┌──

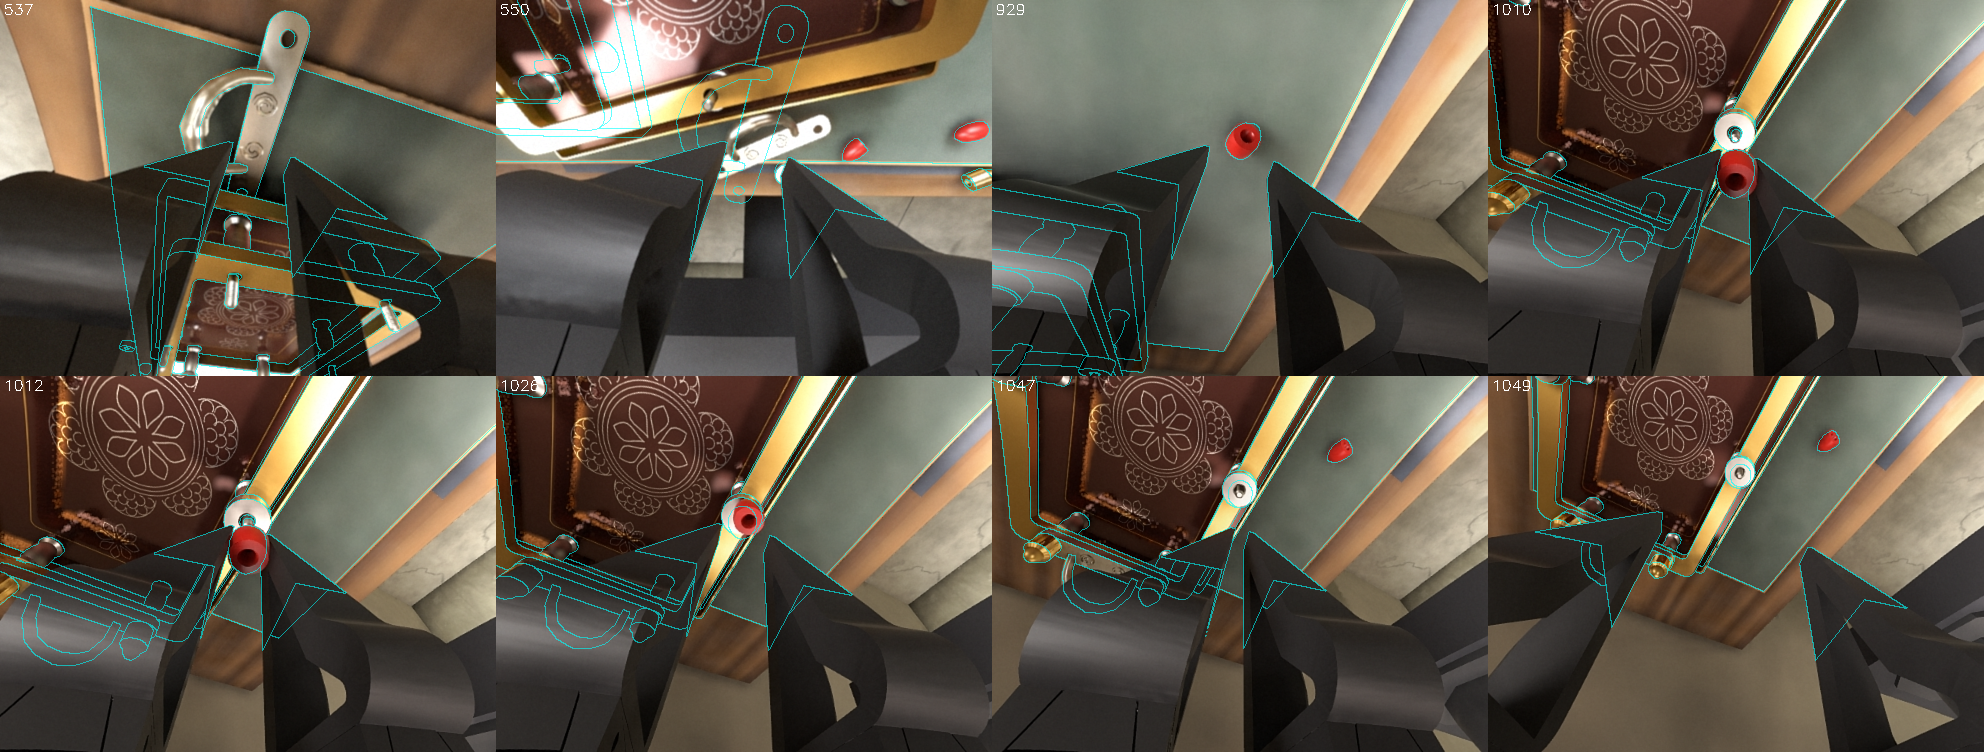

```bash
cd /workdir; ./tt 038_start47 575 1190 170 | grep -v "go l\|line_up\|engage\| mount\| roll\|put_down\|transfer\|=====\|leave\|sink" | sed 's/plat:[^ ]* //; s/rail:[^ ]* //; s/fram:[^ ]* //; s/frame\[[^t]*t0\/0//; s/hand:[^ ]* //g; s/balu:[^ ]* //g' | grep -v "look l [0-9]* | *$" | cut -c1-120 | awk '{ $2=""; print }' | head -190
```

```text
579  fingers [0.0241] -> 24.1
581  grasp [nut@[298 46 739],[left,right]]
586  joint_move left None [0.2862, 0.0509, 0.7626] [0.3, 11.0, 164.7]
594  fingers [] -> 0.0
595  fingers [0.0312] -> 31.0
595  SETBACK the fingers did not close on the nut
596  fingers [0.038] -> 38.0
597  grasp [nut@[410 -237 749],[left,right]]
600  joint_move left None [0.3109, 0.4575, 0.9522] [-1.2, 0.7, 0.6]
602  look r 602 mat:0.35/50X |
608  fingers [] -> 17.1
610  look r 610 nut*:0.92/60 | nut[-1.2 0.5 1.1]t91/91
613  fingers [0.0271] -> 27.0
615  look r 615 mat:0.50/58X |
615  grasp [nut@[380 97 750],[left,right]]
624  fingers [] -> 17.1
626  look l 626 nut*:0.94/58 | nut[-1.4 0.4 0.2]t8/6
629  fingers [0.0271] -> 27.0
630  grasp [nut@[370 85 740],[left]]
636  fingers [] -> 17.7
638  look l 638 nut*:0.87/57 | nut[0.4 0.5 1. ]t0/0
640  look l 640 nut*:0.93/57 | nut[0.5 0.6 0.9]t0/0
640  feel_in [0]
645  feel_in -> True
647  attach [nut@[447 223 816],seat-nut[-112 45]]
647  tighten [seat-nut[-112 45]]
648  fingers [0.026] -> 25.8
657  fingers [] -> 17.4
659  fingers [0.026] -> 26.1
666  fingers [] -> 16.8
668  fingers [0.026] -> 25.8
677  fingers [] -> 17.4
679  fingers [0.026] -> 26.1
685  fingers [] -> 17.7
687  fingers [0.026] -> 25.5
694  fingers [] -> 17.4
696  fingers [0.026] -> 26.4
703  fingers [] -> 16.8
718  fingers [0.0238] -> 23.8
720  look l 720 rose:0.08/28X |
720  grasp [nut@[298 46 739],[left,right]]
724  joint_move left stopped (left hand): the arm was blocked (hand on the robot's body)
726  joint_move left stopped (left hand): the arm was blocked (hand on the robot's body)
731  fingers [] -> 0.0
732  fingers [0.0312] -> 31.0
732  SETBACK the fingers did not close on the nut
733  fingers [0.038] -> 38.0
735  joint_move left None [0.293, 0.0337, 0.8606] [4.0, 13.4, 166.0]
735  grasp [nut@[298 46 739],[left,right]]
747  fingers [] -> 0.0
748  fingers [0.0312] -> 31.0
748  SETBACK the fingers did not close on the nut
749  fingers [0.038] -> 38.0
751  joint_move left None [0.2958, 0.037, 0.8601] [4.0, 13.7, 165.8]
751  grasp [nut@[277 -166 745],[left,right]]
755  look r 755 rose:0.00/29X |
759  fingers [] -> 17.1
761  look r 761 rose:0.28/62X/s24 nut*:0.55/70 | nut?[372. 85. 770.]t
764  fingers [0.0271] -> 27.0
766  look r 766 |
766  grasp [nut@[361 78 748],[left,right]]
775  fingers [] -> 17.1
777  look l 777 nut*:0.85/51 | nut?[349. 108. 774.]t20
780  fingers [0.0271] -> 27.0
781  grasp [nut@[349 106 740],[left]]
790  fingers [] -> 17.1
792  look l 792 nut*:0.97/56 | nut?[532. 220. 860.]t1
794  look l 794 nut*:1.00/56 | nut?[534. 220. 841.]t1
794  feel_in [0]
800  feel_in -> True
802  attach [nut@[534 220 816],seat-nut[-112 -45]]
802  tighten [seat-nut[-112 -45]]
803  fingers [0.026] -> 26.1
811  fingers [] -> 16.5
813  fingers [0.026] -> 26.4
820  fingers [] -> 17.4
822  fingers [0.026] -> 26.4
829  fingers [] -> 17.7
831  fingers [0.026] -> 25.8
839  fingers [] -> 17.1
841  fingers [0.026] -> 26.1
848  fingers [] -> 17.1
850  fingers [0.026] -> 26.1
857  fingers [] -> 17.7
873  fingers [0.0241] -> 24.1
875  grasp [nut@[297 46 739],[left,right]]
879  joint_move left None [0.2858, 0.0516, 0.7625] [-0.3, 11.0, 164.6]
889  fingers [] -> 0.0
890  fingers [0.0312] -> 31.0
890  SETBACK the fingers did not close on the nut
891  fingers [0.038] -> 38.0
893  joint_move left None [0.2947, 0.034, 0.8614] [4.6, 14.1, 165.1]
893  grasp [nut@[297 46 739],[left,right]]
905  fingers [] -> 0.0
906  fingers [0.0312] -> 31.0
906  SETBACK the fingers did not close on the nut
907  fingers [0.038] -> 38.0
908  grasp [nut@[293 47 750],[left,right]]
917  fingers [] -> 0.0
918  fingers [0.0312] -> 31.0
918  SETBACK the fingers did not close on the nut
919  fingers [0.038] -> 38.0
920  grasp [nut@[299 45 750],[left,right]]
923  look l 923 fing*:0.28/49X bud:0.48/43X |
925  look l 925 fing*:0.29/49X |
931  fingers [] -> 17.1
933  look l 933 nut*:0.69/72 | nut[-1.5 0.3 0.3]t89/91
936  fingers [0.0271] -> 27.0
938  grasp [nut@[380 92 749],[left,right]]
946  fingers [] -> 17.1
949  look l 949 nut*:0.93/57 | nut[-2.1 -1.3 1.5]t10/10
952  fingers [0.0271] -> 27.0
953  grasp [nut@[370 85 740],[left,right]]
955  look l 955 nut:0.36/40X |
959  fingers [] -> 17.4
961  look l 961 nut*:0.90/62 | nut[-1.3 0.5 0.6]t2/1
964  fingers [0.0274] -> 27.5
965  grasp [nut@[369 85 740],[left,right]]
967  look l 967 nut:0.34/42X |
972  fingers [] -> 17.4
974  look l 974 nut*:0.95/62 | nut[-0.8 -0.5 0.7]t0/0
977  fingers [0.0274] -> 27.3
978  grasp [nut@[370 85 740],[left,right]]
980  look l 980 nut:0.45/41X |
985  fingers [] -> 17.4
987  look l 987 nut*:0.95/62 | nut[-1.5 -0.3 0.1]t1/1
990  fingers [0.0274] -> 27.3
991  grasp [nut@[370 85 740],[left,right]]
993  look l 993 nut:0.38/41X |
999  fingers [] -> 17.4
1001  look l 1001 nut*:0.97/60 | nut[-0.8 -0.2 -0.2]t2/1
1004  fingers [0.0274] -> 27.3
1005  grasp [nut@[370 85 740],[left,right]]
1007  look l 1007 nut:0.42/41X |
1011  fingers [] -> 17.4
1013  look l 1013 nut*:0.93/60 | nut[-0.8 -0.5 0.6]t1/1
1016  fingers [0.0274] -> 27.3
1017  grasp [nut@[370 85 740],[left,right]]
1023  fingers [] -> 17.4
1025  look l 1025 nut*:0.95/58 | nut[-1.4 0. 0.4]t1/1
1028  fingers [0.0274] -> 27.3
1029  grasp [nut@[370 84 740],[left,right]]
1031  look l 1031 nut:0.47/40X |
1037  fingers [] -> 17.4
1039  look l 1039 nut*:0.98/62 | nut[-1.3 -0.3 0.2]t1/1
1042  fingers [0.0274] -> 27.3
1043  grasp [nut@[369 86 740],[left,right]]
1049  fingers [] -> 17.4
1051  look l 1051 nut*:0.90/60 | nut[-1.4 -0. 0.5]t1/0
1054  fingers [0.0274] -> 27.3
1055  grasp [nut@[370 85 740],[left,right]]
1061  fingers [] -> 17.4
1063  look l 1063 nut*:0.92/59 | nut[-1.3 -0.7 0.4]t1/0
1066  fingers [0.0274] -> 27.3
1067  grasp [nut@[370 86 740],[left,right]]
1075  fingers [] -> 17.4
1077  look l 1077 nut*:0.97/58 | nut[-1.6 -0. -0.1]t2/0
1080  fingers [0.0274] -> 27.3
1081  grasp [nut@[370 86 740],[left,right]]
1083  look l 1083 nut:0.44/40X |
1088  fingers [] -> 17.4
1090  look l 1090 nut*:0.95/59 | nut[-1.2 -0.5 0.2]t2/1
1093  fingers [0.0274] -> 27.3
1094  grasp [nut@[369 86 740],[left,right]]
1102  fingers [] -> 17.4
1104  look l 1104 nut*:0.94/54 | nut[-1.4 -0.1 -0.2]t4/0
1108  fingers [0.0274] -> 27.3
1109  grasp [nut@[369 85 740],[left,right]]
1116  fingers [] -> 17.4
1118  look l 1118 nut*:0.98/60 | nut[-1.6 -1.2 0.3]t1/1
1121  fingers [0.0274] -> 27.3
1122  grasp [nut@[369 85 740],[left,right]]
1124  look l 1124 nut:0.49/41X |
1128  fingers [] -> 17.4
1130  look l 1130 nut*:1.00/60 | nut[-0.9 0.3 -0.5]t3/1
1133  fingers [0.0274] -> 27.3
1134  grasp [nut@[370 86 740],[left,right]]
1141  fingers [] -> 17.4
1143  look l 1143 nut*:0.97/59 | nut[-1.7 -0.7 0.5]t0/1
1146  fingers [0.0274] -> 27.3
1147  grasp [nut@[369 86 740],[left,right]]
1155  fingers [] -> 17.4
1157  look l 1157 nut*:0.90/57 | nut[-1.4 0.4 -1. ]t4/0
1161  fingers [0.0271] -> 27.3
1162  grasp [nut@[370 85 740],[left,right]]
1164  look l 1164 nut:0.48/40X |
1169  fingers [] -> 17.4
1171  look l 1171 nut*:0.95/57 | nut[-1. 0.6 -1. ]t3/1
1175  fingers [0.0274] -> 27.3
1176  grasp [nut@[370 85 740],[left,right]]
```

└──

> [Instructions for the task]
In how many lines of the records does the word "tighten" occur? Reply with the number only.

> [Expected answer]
2